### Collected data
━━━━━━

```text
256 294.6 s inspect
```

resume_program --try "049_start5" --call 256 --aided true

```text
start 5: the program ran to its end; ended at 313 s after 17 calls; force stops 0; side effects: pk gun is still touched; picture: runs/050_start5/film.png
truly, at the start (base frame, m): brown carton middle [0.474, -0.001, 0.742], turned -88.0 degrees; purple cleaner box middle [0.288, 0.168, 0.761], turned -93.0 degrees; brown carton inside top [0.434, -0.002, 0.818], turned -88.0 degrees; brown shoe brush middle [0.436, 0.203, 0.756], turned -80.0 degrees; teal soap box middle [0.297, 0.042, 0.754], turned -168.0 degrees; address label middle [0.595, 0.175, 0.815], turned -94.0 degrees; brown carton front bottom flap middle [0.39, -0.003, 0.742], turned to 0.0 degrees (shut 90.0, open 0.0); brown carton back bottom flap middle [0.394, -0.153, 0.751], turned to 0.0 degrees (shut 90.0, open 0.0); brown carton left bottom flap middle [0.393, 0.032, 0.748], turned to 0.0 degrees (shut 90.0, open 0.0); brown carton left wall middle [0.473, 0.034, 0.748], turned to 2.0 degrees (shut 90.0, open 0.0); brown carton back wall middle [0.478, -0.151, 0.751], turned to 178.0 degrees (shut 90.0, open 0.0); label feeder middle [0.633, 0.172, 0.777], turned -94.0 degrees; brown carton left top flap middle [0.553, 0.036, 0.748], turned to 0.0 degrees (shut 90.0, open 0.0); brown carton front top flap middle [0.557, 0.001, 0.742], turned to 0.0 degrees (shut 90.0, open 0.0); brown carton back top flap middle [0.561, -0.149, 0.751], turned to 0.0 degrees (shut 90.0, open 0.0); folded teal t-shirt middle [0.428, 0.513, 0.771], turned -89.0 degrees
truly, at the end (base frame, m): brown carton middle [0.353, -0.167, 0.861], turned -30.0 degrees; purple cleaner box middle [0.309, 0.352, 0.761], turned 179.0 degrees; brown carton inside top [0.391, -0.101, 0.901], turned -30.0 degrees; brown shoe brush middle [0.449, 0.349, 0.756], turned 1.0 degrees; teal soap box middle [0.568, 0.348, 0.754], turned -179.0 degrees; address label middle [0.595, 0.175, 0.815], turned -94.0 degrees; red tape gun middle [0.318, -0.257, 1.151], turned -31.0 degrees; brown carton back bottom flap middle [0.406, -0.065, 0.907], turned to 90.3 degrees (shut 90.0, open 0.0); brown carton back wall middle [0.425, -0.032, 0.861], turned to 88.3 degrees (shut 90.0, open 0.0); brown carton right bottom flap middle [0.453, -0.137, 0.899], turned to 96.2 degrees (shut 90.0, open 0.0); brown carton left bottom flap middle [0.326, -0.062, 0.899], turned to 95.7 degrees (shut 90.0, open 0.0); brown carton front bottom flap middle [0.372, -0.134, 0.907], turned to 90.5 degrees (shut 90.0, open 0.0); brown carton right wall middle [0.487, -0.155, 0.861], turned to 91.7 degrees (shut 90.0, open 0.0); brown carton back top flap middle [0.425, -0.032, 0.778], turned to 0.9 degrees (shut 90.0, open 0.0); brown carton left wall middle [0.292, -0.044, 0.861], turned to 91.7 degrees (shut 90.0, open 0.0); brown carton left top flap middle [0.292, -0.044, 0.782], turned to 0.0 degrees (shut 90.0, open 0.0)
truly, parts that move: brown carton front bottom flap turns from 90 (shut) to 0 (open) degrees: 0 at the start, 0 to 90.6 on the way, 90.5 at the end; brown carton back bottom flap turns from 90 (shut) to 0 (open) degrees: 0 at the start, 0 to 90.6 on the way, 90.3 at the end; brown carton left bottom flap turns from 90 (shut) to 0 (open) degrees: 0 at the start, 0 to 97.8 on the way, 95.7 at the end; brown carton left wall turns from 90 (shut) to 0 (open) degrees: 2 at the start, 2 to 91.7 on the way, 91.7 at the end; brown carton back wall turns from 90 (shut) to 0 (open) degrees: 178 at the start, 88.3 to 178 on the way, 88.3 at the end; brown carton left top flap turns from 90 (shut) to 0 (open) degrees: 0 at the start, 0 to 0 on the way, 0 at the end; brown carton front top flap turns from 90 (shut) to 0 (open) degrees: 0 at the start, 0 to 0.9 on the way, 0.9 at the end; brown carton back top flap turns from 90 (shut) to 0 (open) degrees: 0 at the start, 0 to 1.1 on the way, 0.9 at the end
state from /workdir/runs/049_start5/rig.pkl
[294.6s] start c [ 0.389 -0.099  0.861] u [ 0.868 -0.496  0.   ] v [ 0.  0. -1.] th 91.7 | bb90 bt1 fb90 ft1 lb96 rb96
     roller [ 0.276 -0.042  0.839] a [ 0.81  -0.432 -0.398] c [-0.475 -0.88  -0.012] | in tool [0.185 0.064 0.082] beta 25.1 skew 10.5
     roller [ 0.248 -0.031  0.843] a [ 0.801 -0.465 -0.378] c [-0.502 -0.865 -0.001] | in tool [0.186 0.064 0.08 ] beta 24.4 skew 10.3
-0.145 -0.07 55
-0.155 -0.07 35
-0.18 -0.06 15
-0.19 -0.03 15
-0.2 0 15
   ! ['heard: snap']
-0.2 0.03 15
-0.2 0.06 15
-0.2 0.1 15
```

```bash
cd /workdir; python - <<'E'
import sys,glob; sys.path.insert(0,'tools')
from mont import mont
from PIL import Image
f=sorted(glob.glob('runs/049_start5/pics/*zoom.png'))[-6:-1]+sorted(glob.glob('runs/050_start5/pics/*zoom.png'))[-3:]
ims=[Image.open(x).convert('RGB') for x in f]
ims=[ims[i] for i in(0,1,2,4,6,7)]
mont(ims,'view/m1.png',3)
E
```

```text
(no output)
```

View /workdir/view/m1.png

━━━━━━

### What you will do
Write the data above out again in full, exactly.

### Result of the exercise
```text
256 294.6 s inspect
```

resume_program --try "049_start5" --call 256 --aided true

```text
start 5: the program ran to its end; ended at 313 s after 17 calls; force stops 0; side effects: pk gun is still touched; picture: runs/050_start5/film.png
truly, at the start (base frame, m): brown carton middle [0.474, -0.001, 0.742], turned -88.0 degrees; purple cleaner box middle [0.288, 0.168, 0.761], turned -93.0 degrees; brown carton inside top [0.434, -0.002, 0.818], turned -88.0 degrees; brown shoe brush middle [0.436, 0.203, 0.756], turned -80.0 degrees; teal soap box middle [0.297, 0.042, 0.754], turned -168.0 degrees; address label middle [0.595, 0.175, 0.815], turned -94.0 degrees; brown carton front bottom flap middle [0.39, -0.003, 0.742], turned to 0.0 degrees (shut 90.0, open 0.0); brown carton back bottom flap middle [0.394, -0.153, 0.751], turned to 0.0 degrees (shut 90.0, open 0.0); brown carton left bottom flap middle [0.393, 0.032, 0.748], turned to 0.0 degrees (shut 90.0, open 0.0); brown carton left wall middle [0.473, 0.034, 0.748], turned to 2.0 degrees (shut 90.0, open 0.0); brown carton back wall middle [0.478, -0.151, 0.751], turned to 178.0 degrees (shut 90.0, open 0.0); label feeder middle [0.633, 0.172, 0.777], turned -94.0 degrees; brown carton left top flap middle [0.553, 0.036, 0.748], turned to 0.0 degrees (shut 90.0, open 0.0); brown carton front top flap middle [0.557, 0.001, 0.742], turned to 0.0 degrees (shut 90.0, open 0.0); brown carton back top flap middle [0.561, -0.149, 0.751], turned to 0.0 degrees (shut 90.0, open 0.0); folded teal t-shirt middle [0.428, 0.513, 0.771], turned -89.0 degrees
truly, at the end (base frame, m): brown carton middle [0.353, -0.167, 0.861], turned -30.0 degrees; purple cleaner box middle [0.309, 0.352, 0.761], turned 179.0 degrees; brown carton inside top [0.391, -0.101, 0.901], turned -30.0 degrees; brown shoe brush middle [0.449, 0.349, 0.756], turned 1.0 degrees; teal soap box middle [0.568, 0.348, 0.754], turned -179.0 degrees; address label middle [0.595, 0.175, 0.815], turned -94.0 degrees; red tape gun middle [0.318, -0.257, 1.151], turned -31.0 degrees; brown carton back bottom flap middle [0.406, -0.065, 0.907], turned to 90.3 degrees (shut 90.0, open 0.0); brown carton back wall middle [0.425, -0.032, 0.861], turned to 88.3 degrees (shut 90.0, open 0.0); brown carton right bottom flap middle [0.453, -0.137, 0.899], turned to 96.2 degrees (shut 90.0, open 0.0); brown carton left bottom flap middle [0.326, -0.062, 0.899], turned to 95.7 degrees (shut 90.0, open 0.0); brown carton front bottom flap middle [0.372, -0.134, 0.907], turned to 90.5 degrees (shut 90.0, open 0.0); brown carton right wall middle [0.487, -0.155, 0.861], turned to 91.7 degrees (shut 90.0, open 0.0); brown carton back top flap middle [0.425, -0.032, 0.778], turned to 0.9 degrees (shut 90.0, open 0.0); brown carton left wall middle [0.292, -0.044, 0.861], turned to 91.7 degrees (shut 90.0, open 0.0); brown carton left top flap middle [0.292, -0.044, 0.782], turned to 0.0 degrees (shut 90.0, open 0.0)
truly, parts that move: brown carton front bottom flap turns from 90 (shut) to 0 (open) degrees: 0 at the start, 0 to 90.6 on the way, 90.5 at the end; brown carton back bottom flap turns from 90 (shut) to 0 (open) degrees: 0 at the start, 0 to 90.6 on the way, 90.3 at the end; brown carton left bottom flap turns from 90 (shut) to 0 (open) degrees: 0 at the start, 0 to 97.8 on the way, 95.7 at the end; brown carton left wall turns from 90 (shut) to 0 (open) degrees: 2 at the start, 2 to 91.7 on the way, 91.7 at the end; brown carton back wall turns from 90 (shut) to 0 (open) degrees: 178 at the start, 88.3 to 178 on the way, 88.3 at the end; brown carton left top flap turns from 90 (shut) to 0 (open) degrees: 0 at the start, 0 to 0 on the way, 0 at the end; brown carton front top flap turns from 90 (shut) to 0 (open) degrees: 0 at the start, 0 to 0.9 on the way, 0.9 at the end; brown carton back top flap turns from 90 (shut) to 0 (open) degrees: 0 at the start, 0 to 1.1 on the way, 0.9 at the end
state from /workdir/runs/049_start5/rig.pkl
[294.6s] start c [ 0.389 -0.099  0.861] u [ 0.868 -0.496  0.   ] v [ 0.  0. -1.] th 91.7 | bb90 bt1 fb90 ft1 lb96 rb96
     roller [ 0.276 -0.042  0.839] a [ 0.81  -0.432 -0.398] c [-0.475 -0.88  -0.012] | in tool [0.185 0.064 0.082] beta 25.1 skew 10.5
     roller [ 0.248 -0.031  0.843] a [ 0.801 -0.465 -0.378] c [-0.502 -0.865 -0.001] | in tool [0.186 0.064 0.08 ] beta 24.4 skew 10.3
-0.145 -0.07 55
-0.155 -0.07 35
-0.18 -0.06 15
-0.19 -0.03 15
-0.2 0 15
   ! ['heard: snap']
-0.2 0.03 15
-0.2 0.06 15
-0.2 0.1 15
```

```bash
cd /workdir; python - <<'E'
import sys,glob; sys.path.insert(0,'tools')
from mont import mont
from PIL import Image
f=sorted(glob.glob('runs/049_start5/pics/*zoom.png'))[-6:-1]+sorted(glob.glob('runs/050_start5/pics/*zoom.png'))[-3:]
ims=[Image.open(x).convert('RGB') for x in f]
ims=[ims[i] for i in(0,1,2,4,6,7)]
mont(ims,'view/m1.png',3)
E
```

```text
(no output)
```

View /workdir/view/m1.png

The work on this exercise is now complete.